L’idée de départ de ce poème m’a été suggérée par le concours « Écriture en Forêt » auquel j’ai participé. Pourtant, je vous avouerai que je ne me sens pas particulièrement attirée par la nature, je trouve cela agréable mais sans plus ; aussi ai-je décidé de parler de quelque chose qui me fascine plus, la ville : non pas la ville en tant que simple univers référentiel urbain, mais la ville dont la mythologie irradie les rêves et les cauchemars contemporains.

Dans mon imaginaire, la ville a quelque chose de fascinant, d’illimité, de démesuré… Ainsi, tout comme on pourrait parler d’une forêt de sentiments, j’ai voulu détourner la thématique d’une forêt d’arbres en évoquant une forêt urbanisée, une forêt de béton : la ville n’est-elle pas une forêt de bitume, d’usines, une forêt d’immeubles plantée d’humains ?

Pour établir ce parallélisme entre la forêt et la ville j’ai utilisé le mot « mythes » qui a un aspect presque ancien, intemporel et mystique, et les rumeurs qui peuvent circuler dans les villes : « Les mythes deviennent rumeurs »… La ville, c’est la menace permanente de la rumeur, c’est le triomphe des mythes et paradoxalement leur disparition : le mythe de l’urbanisation a remplacé la mythologie de la forêt, un peu comme si, dans l’imaginaire social, la forêt s’était à jamais perdue dans les villes…

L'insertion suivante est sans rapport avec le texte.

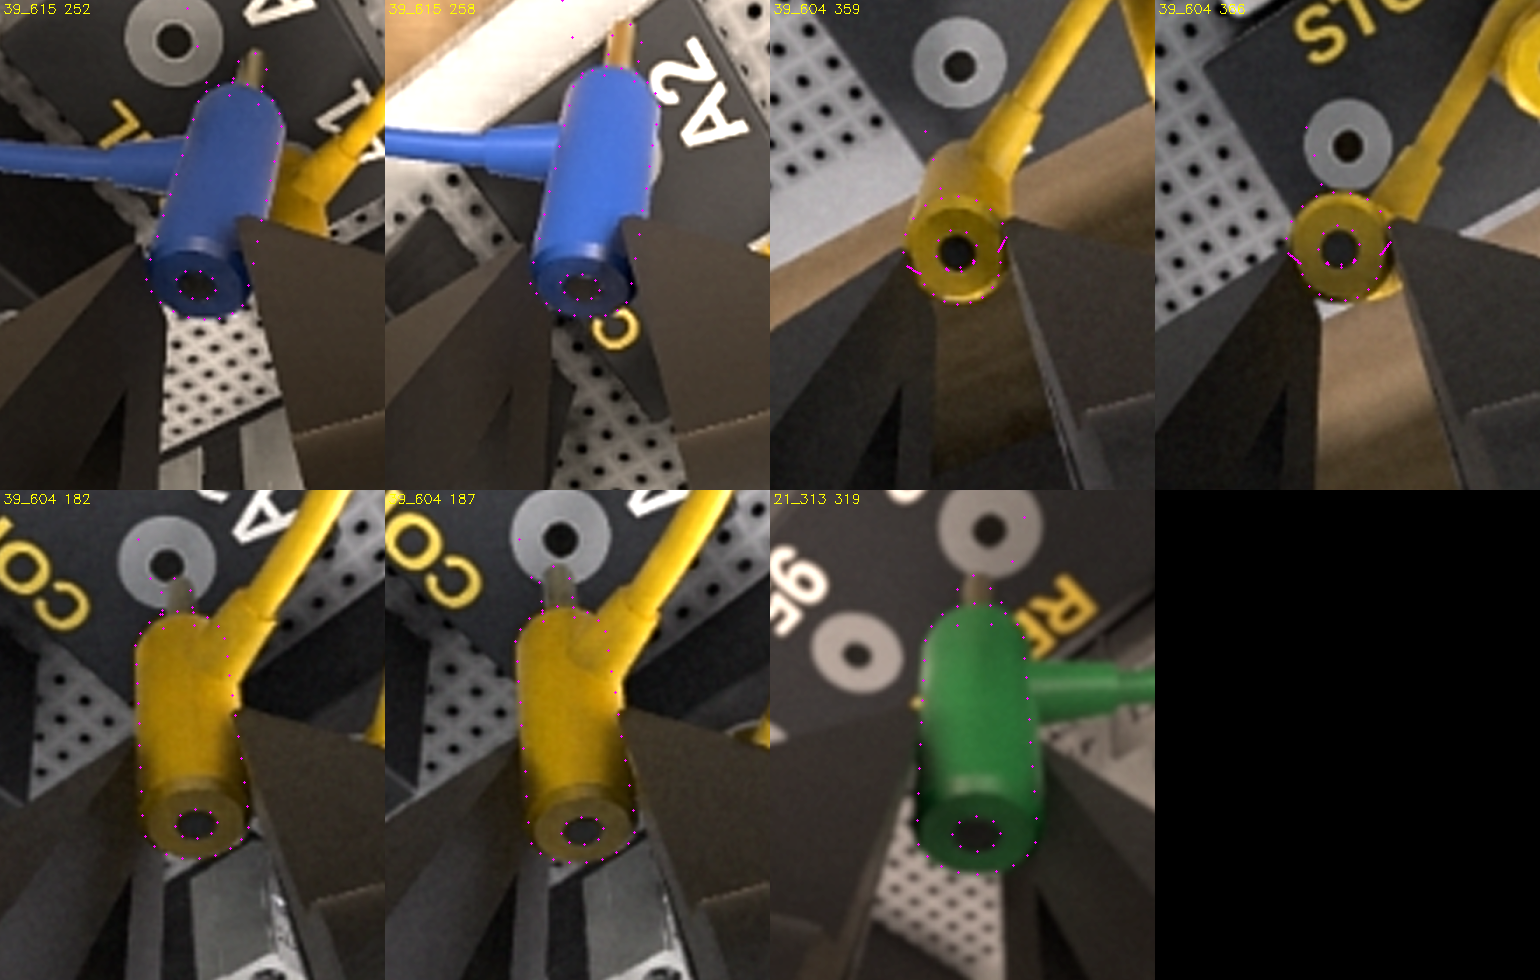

Par contraste j’ai axé mon texte sur quelque chose d’infime et de sensoriel : les sons. J’ai par exemple essayé de jouer avec les sonorités et le signifié des mots. J’ai aussi tenté de jouer avec les rythmes (souvent octosyllabiques) et les sons en travaillant les homophonies accentuées par les rimes féminines, qui sonnent un peu de la même manière, de façon à évoquer le caractère standardisé de la ville :

Entre les immeubles sans âme,
Le vent, près de l’acier, sans flamme

Je parle également des « Chuchotements et bruits violents », et enfin du silence à la fin du texte. C’est par référence aux bruits sur tout un jour : violents la journée, plus ténus le soir, et enfin le silence de la nuit, que je trouve agréable et angoissant à la fois parce qu’il nous ramène à notre propre existence, à notre propre silence. C’est ainsi que j’ai souhaité privilégier un rythme descendant (8/7/8/5) à la fin de mon texte, comme pour marquer par ce rétrécissement syllabique l’immensité de l’univers urbain (« en son vide, immense… »), et amener à une dimension plus métaphysique.

Ce n’est d’ailleurs pas un hasard si le poème se referme sur des rimes féminines. Cette récurrence de sonorités douces contraste avec la thématique évoquée, celle de la ville, synonyme de mécanisation et de bruit, et celle de l’homme moderne confronté à la solitude des « forêts urbaines », là où dans le silence du soir, il pense quelquefois à ces tours qui ont remplacé les grands arbres, et à ces chemins de traverse, larges et immenses qu’on appelle des autoroutes…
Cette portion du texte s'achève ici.